Good morning Vietnam, dice la vieja expresión. Aquí en su capital, Hanoi, hay un museo de la mujer: tres pisos de historia y de reflejo de la sociedad. La primera sala está llena de recuerdos de matrimonios del pasado, arreglados entre las familias, pactos con olor a naftalina y rituales de antes, ceremonias de compromiso antes de la boda, intercambios de regalos entre los familiares, de tiempos en que la unión libre era muy mal vista y el divorcio también.
La boda era, y sigue siendo, un conjunto de promesas de fidelidad y amor eterno, un celebrar de los amigos y parientes, casi incluso al margen de lo que pueden estar pensando los prometidos.
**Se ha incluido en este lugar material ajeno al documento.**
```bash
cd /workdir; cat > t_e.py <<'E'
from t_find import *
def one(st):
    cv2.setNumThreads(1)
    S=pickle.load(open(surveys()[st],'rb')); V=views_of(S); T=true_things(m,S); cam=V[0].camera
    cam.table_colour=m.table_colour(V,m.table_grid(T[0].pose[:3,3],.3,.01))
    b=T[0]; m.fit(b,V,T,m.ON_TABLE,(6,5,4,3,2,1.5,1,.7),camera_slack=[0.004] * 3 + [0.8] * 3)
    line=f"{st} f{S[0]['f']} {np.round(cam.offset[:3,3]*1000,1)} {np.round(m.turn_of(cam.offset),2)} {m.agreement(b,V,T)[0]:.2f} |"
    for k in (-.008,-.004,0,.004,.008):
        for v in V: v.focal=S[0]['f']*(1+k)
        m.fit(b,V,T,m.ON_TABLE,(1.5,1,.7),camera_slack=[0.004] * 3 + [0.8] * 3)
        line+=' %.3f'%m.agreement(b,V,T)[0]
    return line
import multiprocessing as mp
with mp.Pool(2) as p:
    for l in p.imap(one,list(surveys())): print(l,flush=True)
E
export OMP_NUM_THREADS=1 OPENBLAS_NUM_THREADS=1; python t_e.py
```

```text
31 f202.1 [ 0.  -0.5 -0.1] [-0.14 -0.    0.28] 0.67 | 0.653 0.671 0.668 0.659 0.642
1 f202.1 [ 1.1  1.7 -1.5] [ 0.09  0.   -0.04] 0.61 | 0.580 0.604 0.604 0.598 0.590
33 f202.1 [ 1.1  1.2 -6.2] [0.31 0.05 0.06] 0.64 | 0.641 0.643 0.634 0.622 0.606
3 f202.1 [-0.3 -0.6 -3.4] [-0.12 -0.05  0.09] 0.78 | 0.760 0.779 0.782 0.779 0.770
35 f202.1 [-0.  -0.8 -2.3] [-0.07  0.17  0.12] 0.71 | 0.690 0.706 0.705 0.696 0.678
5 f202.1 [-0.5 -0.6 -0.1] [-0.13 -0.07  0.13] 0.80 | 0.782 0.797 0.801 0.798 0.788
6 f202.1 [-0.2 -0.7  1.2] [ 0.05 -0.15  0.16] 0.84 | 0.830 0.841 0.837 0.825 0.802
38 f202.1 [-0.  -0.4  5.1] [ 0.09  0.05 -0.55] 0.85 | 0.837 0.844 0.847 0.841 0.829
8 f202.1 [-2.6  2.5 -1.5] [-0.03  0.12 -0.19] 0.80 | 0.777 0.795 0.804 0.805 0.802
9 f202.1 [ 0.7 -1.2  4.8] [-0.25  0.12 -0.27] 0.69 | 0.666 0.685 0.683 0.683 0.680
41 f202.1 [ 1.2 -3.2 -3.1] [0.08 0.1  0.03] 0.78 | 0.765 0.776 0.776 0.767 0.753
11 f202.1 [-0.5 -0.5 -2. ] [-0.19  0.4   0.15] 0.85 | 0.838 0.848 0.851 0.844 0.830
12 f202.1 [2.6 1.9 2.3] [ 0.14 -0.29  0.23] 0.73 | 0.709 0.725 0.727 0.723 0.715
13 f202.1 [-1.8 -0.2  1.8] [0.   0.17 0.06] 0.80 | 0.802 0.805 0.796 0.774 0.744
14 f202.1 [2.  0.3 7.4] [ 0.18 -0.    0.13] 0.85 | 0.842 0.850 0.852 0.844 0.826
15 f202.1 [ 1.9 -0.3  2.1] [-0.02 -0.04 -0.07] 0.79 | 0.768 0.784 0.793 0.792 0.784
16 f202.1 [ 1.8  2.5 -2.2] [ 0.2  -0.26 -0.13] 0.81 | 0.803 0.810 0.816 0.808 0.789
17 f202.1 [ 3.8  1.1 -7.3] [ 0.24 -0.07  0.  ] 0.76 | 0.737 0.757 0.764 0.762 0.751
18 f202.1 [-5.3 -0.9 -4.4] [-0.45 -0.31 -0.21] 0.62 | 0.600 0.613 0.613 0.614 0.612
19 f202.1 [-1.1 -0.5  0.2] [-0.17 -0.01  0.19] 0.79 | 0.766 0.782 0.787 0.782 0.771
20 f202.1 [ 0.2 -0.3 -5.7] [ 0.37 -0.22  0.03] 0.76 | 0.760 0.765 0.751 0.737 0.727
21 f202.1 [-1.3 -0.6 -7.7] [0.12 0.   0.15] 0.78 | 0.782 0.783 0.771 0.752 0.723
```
Ellos a veces guardan la prudencia que da la procesión que va por dentro. En otras palabras, lo mismo que en todos los matrimonios de cualquier parte del mundo.
Así es. Los matrimonios son como un pacto espiritual (si aquello existe) atado con cosas materiales; esa contradicción que repiten los sacerdotes de todas las religiones: hablar a y desde lo inmaterial a través de dineros, regalos, atuendos y cosas materiales.
Cuando termina la boda, sea en Vietnam o en Palestina, queda al final el reguero de copas sucias y regalos abiertos, otra constante universal. Desaparecen los invitados, así como desaparecen el día del divorcio, que muy pocos celebran.
Las bodas invocan un extraño deseo de vestirse de manera especial (cuando debajo de la ropa todos van desnudos, decía el poeta Luis Vidales). Tanto en Vietnam como en muchas partes, aparece el velo que cubre el rostro de ella, el peinado que simboliza algo, el collar heredado o el fabricado especialmente para la ocasión.
Después de la boda la pregunta por cuándo llegará el primogénito, la fertilidad como constancia del amor y de la suerte. En Vietnam, por ejemplo, se celebraban en el pasado varias ceremonias para pedir por una buena descendencia, incluyendo regalos para proteger al bebé de los malos espíritus, pues tanto allá como aquí el mal de ojo y las brujas tratan de apoderarse de los niños. Y el ajo, el mismo que se usa contra Drácula, allí estaba para alejar a los malos.
Hay tradiciones sobre cómo cortar el cordón umbilical (como las que vi en Darfur y que poco o nada tienen que ver con la higiene), qué hacer con la placenta: depositarla en una calabaza en Vietnam o, como aprendí de los indígenas de Bolivia, enterrarla. En Vietnam, el cordón umbilical lo guardaban como símbolo de algo sagrado. Luego del parto la mujer podía estar sin salir de casa hasta cien días, esa costumbre de la dieta la escuché de mi abuela hace muchos años y la vi en Sahara Occidental.
Luego el niño, envuelto como un tamal a la espalda de ella, la acompaña en sus actividades, envuelto como hacen los naza en el Cauca. Las mujeres solían (y suelen) estar vendiendo frutas en bicicletas, participando del mercado local y, en general, haciendo todas las tareas de campo. Eso es una queja de las mujeres en las zonas rurales. Como en Sudán, las mujeres recogen la leña, van por el agua, cultivan la tierra, recogen la cosecha, preparan los alimentos y cuidan a los niños. Los hombres toman té, hablan de futbol y hacen la siesta.
Hay finalmente un capítulo diferente del resto del museo (pero no necesariamente más justo) para la mujer en la historia de Vietnam: la guerra. Allí, como en muchas guerras, son las cuidadoras de los heridos, las logistas del combate y también las combatientes. Allí se exponen fotos de las madres que despiden a sus hijos que se van a la guerra de liberación. Son también famosas las mujeres que conducían los camiones con pertrechos entre el norte y el sur, cruzando por zonas de fuego; mujeres que eran a su vez mecánicas de sus propios carros y muchas otras de las llamadas Madres Heroicas de Vietnam.
Ya pasó la guerra hace varias décadas, ya la unión libre y el divorcio son más aceptados, ya la mujer vietnamita tiene más acceso a la educación y al mundo laboral, pero más no quiere decir mejor ni necesariamente justo.
Desde las fiestas del pasado (hechas como hoy para que otros disfruten) hasta la consciencia creciente de género, la sociedad vietnamita ha evolucionado. Pero el matrimonio, esa institución, sigue en el fondo siendo la misma, con sus rituales perversos y su promesa de felicidad incumplida. Tal vez por eso en la película Relatos Salvajes, la boda sea de un realismo extremo, más lejos del Vietnam de rituales del pasado, y más cerca de una guerra.